Chemo is a bitch. It’s supposed to kill the cancer cells, but it kills a lot of other stuff in the process. You’ve got that – one of the myriad forms of chemo engineered to thwart one of the myriad forms of cancer – and you’ve got an arsenal of pain medications, and that’s what you’ve got. That and a bunch of tortured loved ones wanting to help and feeling helpless. Jesus have mercy. Cancer is the plague among us, so familiar we haven’t exactly caught on yet.

In the meantime, my grandkids haven’t stopped being sweet and funny and oblivious. Cosette turns four this weekend. She had a birthday party in the backyard last Sunday, and I was persuaded to revive Grandma Judy’s puppet theater for the occasion. The theater fell over before the show began. We propped it up. The production was distinguished by even more mishaps than last year, if that’s possible, mostly because the audience members insisted on helping. We laughed a lot. Cosette is a joy and a blessing.

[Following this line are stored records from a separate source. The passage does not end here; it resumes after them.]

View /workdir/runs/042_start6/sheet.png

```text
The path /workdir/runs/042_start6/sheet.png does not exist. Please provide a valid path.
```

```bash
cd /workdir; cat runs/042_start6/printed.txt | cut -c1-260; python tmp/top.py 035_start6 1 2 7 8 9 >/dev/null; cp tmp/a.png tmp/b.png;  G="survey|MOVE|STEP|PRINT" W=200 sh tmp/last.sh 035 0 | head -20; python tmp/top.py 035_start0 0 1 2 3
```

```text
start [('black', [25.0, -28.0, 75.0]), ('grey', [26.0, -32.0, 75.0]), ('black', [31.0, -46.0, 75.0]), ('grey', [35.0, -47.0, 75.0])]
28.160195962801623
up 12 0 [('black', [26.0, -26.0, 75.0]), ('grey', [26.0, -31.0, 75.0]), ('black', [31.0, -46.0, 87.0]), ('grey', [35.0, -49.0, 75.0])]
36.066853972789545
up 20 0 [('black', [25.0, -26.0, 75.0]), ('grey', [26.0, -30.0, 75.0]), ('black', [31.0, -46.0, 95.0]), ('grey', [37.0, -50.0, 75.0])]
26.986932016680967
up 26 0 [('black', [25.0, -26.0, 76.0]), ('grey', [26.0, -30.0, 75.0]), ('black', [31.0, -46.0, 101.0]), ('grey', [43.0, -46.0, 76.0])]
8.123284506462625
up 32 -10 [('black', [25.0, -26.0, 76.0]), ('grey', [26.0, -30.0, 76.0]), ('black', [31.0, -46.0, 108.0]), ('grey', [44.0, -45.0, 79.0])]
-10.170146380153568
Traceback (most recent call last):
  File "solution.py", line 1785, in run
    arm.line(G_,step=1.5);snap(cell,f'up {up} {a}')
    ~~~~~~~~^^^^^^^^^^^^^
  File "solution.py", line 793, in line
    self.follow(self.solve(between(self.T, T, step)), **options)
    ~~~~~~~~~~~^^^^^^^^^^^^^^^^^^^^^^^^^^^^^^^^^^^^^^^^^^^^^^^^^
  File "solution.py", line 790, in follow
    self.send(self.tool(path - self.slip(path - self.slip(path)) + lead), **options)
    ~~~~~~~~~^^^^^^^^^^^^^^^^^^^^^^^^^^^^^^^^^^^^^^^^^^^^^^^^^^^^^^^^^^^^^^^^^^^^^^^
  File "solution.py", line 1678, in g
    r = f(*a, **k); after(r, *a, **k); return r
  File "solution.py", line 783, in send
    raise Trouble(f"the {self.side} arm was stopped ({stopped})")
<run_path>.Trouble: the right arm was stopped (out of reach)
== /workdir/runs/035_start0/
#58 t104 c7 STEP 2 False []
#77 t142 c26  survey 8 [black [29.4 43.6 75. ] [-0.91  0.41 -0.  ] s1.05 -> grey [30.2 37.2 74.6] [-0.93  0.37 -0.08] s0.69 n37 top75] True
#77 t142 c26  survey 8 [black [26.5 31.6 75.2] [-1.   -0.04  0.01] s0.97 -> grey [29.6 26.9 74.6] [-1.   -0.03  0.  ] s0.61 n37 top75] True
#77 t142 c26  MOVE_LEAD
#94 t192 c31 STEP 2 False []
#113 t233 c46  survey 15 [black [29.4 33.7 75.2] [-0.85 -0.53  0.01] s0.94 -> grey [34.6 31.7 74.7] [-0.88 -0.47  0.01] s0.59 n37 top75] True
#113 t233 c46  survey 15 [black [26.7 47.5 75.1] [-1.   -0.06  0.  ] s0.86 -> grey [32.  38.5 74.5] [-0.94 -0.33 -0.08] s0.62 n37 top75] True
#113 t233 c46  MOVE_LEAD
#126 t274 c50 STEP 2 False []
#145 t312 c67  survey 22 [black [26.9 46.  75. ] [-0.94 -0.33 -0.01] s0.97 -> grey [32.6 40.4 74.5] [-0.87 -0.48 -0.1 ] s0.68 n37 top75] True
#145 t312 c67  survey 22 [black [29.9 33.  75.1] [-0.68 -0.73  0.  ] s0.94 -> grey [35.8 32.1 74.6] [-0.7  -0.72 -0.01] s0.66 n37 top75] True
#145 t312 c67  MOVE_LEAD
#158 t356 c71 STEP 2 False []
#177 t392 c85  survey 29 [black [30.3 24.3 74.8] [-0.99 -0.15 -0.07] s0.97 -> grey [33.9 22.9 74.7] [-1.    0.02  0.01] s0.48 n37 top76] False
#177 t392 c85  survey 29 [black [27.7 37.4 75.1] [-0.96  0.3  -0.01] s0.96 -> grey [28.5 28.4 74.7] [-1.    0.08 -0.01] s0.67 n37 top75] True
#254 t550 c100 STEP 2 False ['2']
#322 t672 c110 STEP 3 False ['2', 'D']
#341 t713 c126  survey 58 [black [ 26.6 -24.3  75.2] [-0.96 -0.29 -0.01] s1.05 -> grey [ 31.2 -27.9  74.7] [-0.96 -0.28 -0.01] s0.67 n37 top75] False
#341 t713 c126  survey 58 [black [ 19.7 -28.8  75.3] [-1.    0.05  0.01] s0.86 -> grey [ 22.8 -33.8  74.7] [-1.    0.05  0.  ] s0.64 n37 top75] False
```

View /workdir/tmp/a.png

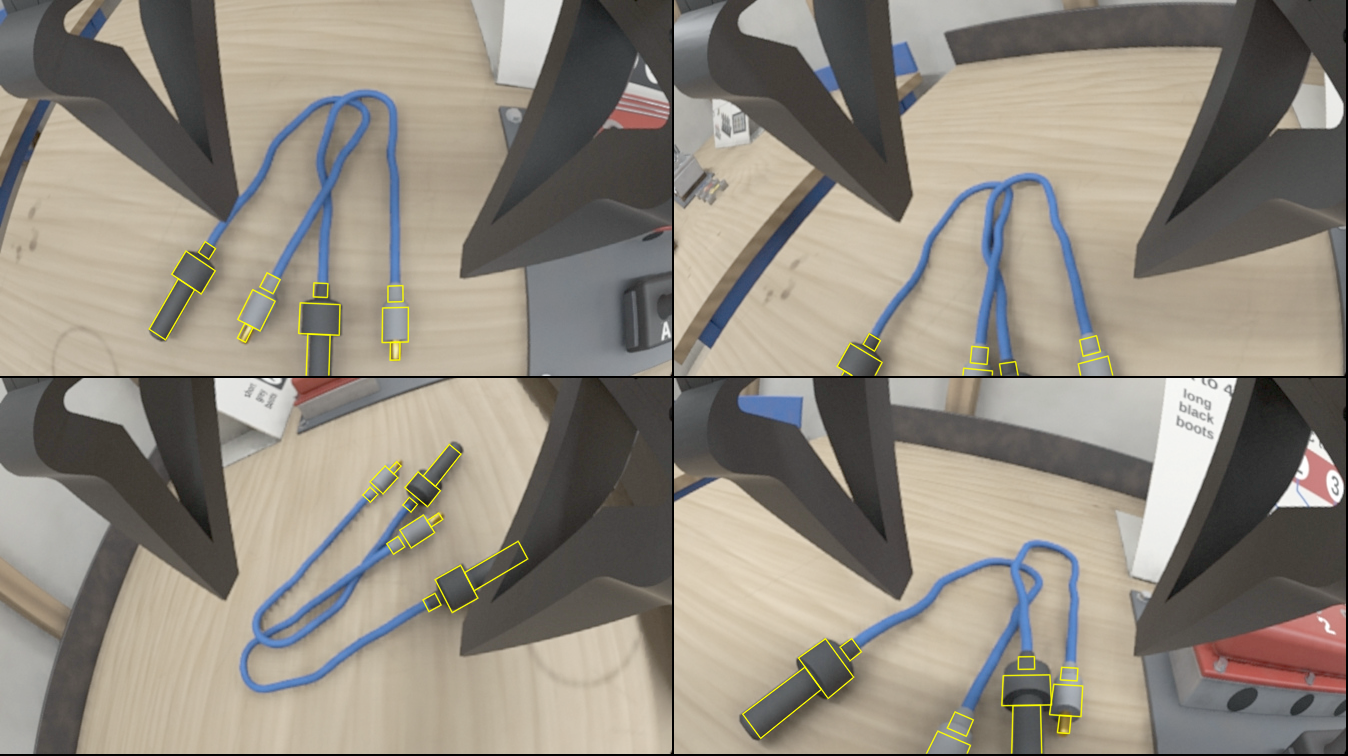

Toddler Bret is starting to take a few steps now. He’s a good-natured baby with zero patience. You put him in his high chair, he knows the food is coming, and still he sets to complaining immediately. Where’s the food? Give me food! Your food, my food, the dog’s food, anything! He likes to walk behind his ride-on toy, pushing it along, happy as a clam, until he runs into an obstacle. Then you’d better fix it and fast. He will not be stopped.

Anyway, I haven’t stopped blogging, but you are likely to see fewer posts further apart for a while. Such is life.